Thank you so much for the simple tutorial! It is exactly what I needed, and published o my birthday no less! I am printing this off, along with the alistapart articles, as having the information at hand is incredibly useful.

A while back I was wanting to implement centered navigation on a site that I was working on. Being my first try at designing with CSS for layout, I struggled for hours trying to get a simple navigation bar that worked. Finally I managed to hack one together, although the method was a bit of a hack job (“whatever, it works”) that I can no go and fix. You can see the original site here:

Thx a million! This site is my home page over the Christmas holidays and is increasing my coding skills by the day.



Maarten Docter

Nice article Ethan! The scaling of font sizes works great.

Tabs are still popular and often used in websites, because they look the same as in the real world. So people automatically know how to use them.

One thing I’m missing, though. And that’s the current active tab? In your example they ALL look like the currently active one…So how does your visitor know, which tab he/she is looking at?


Thanx very much!

I’m working on a website and need a centered navigation exactly like this one! I tried with margins/paddings and percentage but didn’t even got close enough. It’s funny that it’s so easy.

Greetings from Switzerland

Mats Lindblad

Nice article, i’m gonna try this too.

And by the way.
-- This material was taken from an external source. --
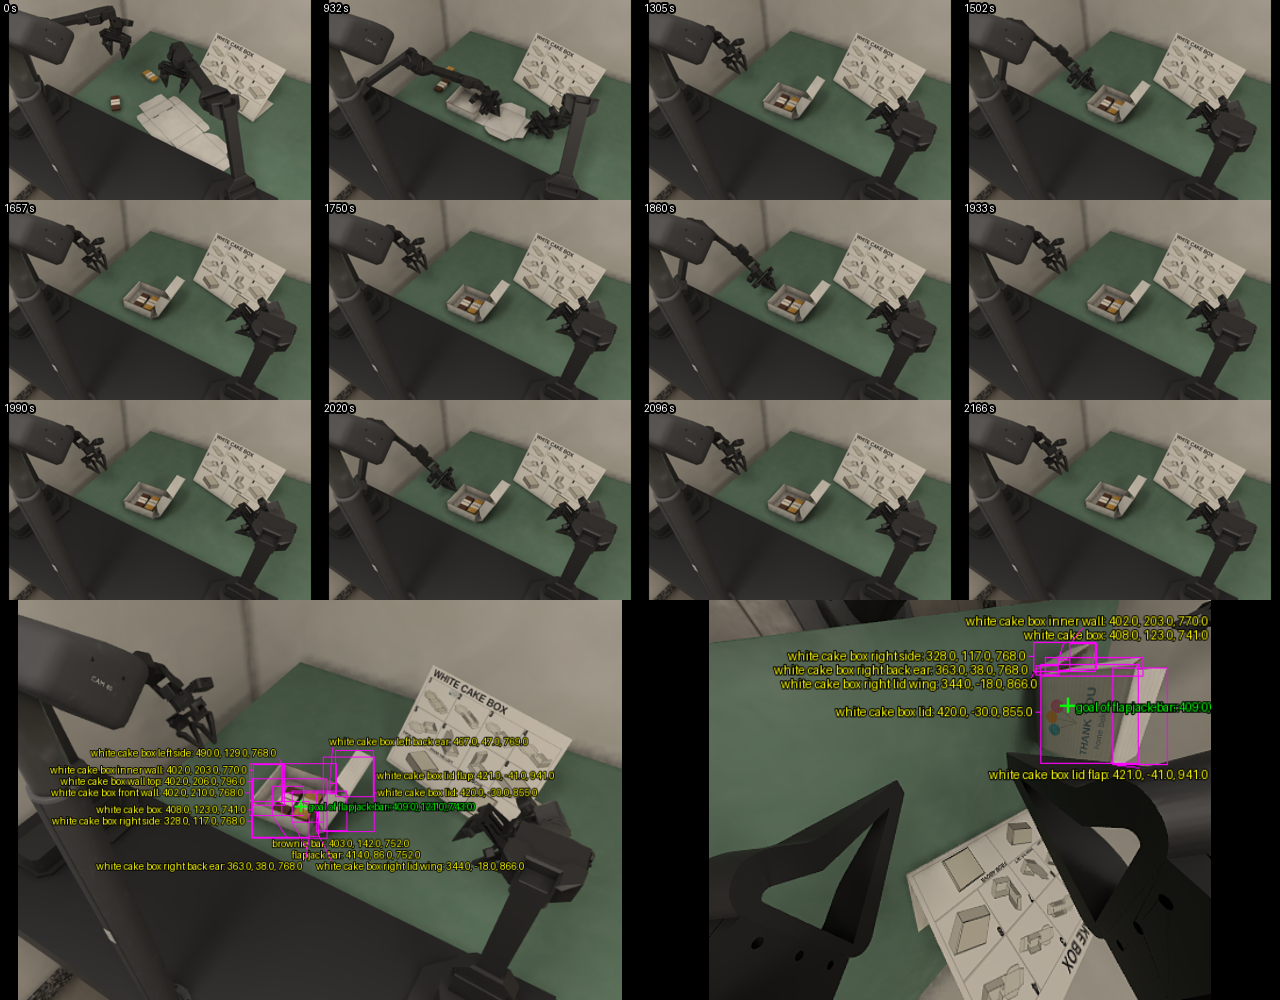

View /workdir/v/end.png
If you open the JS Console in FF 1.5 you’ll see that it thinks your CSS i broken.

I guess it doesn’t like the hacks either. ;)

Alan Pyne

Thanks for this Ethan.


To achieve the effect of only one tab looking “current”, you need to do 3 things:

1) Have a way to identify the current tab

2) Add a bottom border to all tabs

3) Remove the bottom border from the current tab

For (1), you can add a class “current” to the appropriate li element. [See note below for an alternative]
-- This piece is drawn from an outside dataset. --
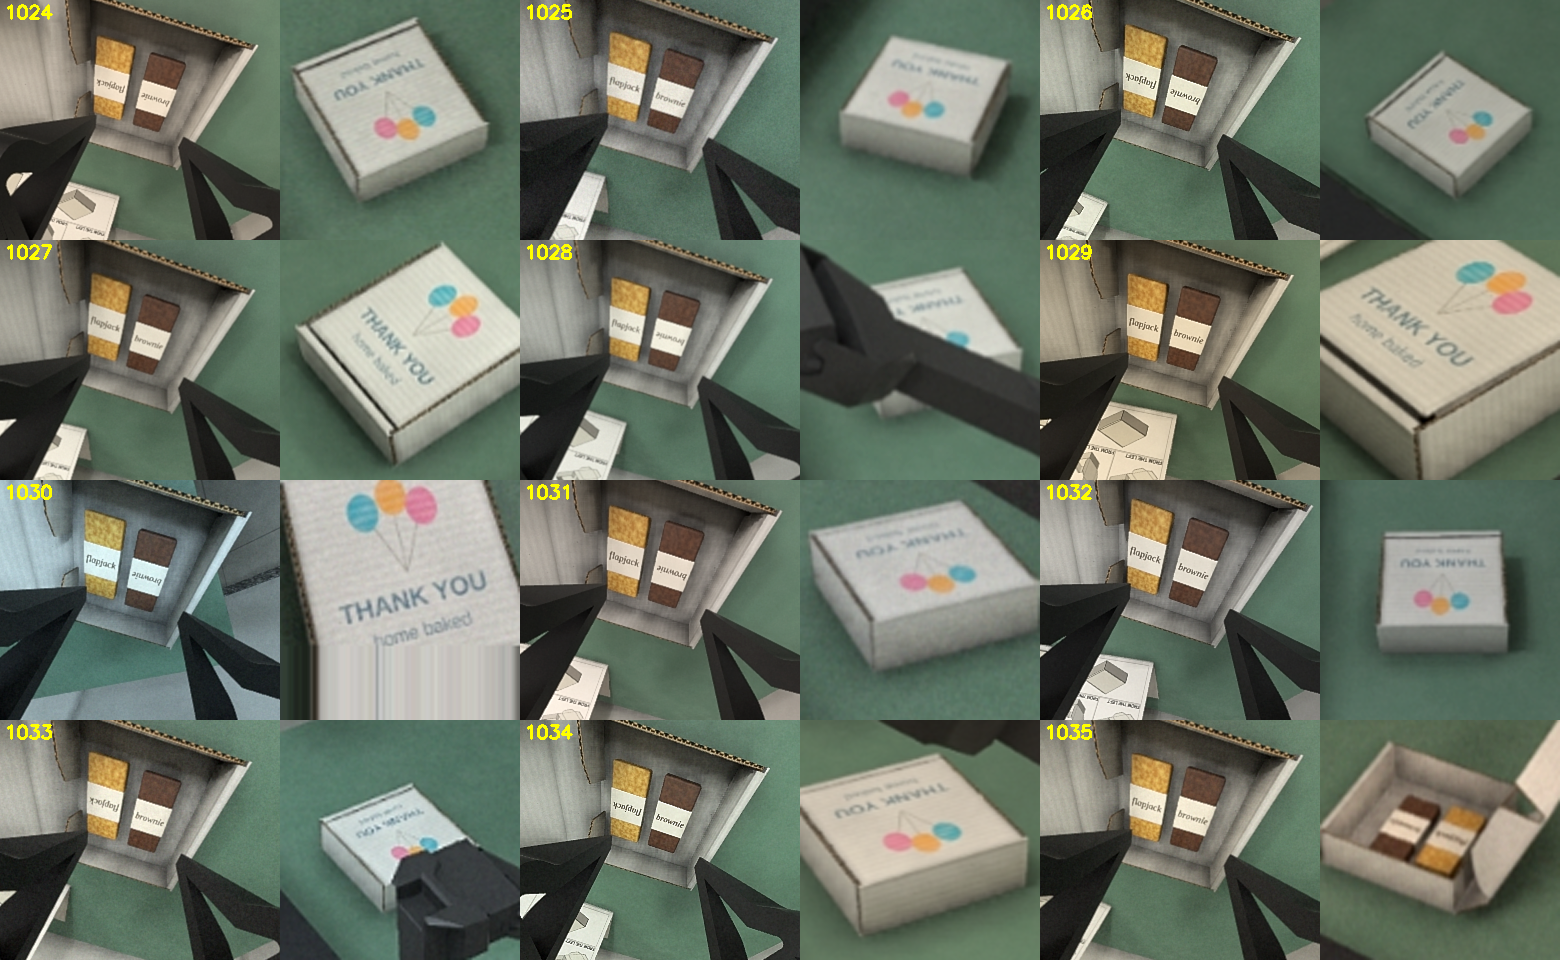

For (2), you’ll add a border-bottom to each tab’s inner span (adjusting the padding to account for the extra pixel used):

#navigation ul li a span {


padding: 5px 1em 4px 1em;

border-bottom:1px solid #979797;


For (3), you’ll add a rule which targets the current tab, and remove the border (effectively undoing the more general rule in step 2):

#navigation ul li.current a span {

padding: 5px 1em;

border-bottom: 0;


Note An alternative (better?) way to identify the “current” tab would be to give a unique id to each li element and use contextual selectors combined with unique page ids set on the body element, like this:

body#home #navigation ul li#nav_home { <em>somerules</em> }

Good luck,



Mats, I’m not sure why Firefox is squawking about that CSS, but I’ll look into it; thanks for the heads-up. For what it’s worth, the validator doesn’t seem to complain too loudly.

And Maarten, Alan’s suggestions are spot on. You could take his modifications and use them as the basis for any number of improvements, such as rollovers and a “current tab” state (see the second Sliding Doors article for examples on how to do this).

Thanks for the feedback, all. Glad you liked the tip!


But—all this unnecessary markup just for a bunch of tabs? Why wrap the list in a division and, most importantly, it’s stupid to have a span inside a link.

I don’t know…

Patrick Haney

Rock on Ethan. Good writeup.

One thing to note is that I’m finding the bottom border mysteriously appears if you increase the text size twice in Firefox 1.0.7 for OS X and Windows. In 1.5, everything is fine. Odd.

Oh, and for the record, I’d like everyone to know that Ethan likes to use fun class names like “hotitude” and “ineffable” in his CSS code.


Mats: in a caffeine-deprived binge, I’d apparently managed to put some old-school JavaScript-obscuring comments around my CSS. It’s the trailing ”//—>” that seems to be causing Firefox to complain; remove that leading double backslash (”//”), and you’ll be set. Sorry about that.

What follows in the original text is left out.